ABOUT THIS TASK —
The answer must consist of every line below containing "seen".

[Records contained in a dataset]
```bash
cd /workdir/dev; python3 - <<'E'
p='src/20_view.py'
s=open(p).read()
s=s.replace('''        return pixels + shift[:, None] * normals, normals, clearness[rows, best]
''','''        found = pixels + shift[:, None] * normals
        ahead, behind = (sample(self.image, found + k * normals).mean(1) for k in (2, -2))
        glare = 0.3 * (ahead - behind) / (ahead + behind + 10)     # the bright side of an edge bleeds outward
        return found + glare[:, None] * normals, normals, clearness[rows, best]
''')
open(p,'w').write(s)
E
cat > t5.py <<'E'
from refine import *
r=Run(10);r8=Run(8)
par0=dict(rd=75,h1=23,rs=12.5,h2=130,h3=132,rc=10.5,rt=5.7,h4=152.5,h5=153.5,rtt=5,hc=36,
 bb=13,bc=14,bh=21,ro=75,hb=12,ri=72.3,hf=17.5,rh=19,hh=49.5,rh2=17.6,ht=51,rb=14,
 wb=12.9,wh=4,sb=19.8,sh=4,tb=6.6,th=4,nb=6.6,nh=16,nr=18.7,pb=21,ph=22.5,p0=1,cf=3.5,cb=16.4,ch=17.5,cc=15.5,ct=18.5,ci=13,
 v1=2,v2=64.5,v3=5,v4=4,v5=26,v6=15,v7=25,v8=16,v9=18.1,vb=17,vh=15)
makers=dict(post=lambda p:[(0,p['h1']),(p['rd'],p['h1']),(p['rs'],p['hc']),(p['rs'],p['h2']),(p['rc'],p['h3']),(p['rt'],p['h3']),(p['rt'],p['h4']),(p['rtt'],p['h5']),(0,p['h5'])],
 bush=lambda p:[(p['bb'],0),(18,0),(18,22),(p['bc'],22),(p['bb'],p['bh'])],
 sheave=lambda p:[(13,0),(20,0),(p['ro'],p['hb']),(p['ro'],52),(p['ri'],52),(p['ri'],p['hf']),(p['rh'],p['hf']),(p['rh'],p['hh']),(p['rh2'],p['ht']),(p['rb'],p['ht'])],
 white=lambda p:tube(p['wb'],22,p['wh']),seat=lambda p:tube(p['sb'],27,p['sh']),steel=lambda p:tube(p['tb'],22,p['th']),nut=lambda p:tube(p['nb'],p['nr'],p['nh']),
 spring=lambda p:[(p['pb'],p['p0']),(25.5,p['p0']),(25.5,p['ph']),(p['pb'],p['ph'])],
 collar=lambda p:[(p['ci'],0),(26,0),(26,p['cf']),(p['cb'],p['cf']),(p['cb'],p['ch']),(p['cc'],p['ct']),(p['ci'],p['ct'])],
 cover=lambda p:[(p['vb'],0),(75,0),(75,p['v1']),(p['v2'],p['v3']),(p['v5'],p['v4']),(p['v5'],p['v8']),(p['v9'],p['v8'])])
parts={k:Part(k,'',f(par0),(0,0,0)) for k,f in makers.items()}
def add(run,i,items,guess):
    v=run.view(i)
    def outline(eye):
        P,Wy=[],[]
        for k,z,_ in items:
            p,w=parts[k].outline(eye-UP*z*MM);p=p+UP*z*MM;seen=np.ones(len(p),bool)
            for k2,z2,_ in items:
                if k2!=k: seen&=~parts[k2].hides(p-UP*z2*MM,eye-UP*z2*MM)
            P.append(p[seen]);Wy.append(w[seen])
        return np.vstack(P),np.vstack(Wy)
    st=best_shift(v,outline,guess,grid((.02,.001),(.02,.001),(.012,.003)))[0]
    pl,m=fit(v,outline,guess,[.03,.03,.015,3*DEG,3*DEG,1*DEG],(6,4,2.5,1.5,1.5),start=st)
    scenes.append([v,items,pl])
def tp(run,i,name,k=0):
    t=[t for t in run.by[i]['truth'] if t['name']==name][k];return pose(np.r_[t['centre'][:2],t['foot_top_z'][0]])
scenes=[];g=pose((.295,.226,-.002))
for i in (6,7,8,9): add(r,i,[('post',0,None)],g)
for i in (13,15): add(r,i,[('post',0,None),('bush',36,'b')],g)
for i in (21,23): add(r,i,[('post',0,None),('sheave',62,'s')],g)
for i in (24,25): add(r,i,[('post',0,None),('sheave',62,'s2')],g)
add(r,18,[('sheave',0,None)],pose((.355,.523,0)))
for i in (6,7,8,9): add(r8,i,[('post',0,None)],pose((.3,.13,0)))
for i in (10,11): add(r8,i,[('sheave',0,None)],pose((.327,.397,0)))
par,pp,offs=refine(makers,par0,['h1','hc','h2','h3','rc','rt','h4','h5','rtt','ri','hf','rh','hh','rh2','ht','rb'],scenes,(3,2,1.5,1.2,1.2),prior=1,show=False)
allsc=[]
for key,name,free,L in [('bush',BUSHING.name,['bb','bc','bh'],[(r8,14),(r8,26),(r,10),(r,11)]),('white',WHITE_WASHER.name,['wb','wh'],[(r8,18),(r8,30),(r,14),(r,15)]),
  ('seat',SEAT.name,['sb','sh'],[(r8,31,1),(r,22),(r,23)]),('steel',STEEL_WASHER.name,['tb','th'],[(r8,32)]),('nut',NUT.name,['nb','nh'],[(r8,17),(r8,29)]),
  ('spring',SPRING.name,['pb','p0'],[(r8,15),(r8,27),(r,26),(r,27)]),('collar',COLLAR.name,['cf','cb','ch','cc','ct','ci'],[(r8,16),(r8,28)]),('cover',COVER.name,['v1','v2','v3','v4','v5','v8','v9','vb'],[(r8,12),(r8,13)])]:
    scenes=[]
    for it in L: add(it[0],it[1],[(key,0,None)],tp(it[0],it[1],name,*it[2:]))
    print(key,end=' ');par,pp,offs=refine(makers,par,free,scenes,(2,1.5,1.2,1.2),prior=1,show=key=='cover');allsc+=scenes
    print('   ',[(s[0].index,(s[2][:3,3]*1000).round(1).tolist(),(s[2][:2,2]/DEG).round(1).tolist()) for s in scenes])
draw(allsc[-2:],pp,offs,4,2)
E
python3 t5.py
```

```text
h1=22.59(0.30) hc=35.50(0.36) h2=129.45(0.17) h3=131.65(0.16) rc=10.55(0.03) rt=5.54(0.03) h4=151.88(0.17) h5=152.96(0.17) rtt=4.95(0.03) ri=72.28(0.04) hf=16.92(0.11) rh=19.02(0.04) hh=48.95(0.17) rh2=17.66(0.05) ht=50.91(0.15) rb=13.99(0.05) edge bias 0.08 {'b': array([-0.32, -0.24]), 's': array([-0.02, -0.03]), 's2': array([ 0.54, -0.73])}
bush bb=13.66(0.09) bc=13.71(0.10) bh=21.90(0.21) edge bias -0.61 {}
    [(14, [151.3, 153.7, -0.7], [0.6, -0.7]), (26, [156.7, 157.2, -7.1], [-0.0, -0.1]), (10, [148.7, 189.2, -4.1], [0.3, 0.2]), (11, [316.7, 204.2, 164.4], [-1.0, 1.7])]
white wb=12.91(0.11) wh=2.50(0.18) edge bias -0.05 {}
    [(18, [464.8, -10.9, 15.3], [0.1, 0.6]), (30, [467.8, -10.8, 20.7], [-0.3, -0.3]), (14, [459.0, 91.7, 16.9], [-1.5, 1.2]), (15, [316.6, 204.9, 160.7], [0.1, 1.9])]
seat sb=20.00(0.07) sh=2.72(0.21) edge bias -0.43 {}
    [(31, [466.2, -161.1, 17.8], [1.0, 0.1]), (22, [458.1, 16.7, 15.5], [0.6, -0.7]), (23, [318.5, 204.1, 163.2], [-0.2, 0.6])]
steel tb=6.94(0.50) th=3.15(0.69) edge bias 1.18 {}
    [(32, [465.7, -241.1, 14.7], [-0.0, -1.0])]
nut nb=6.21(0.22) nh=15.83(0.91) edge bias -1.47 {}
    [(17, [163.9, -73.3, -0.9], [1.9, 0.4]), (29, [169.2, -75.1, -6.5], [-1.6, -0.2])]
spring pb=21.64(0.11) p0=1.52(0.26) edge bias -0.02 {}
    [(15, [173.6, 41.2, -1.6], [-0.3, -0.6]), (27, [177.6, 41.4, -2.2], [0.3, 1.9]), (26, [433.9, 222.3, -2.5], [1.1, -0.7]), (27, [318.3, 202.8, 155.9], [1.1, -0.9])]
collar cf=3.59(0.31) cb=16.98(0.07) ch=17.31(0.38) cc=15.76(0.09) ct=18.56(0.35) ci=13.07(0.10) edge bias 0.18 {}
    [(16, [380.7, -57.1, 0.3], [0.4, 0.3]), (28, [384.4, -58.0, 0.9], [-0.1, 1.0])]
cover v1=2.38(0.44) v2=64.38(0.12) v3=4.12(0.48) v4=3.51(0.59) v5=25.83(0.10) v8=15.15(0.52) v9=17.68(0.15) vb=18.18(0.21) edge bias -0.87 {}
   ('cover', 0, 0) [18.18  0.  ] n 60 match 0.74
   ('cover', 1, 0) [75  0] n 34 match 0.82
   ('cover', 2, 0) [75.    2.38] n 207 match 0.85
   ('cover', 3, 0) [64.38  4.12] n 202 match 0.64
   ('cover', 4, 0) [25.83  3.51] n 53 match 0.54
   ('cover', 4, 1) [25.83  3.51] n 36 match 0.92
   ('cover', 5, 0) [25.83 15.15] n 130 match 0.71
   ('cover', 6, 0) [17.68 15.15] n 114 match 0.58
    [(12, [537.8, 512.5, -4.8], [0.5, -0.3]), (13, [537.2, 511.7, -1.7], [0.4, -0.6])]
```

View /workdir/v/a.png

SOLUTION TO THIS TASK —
            p,w=parts[k].outline(eye-UP*z*MM);p=p+UP*z*MM;seen=np.ones(len(p),bool)
                if k2!=k: seen&=~parts[k2].hides(p-UP*z2*MM,eye-UP*z2*MM)
            P.append(p[seen]);Wy.append(w[seen])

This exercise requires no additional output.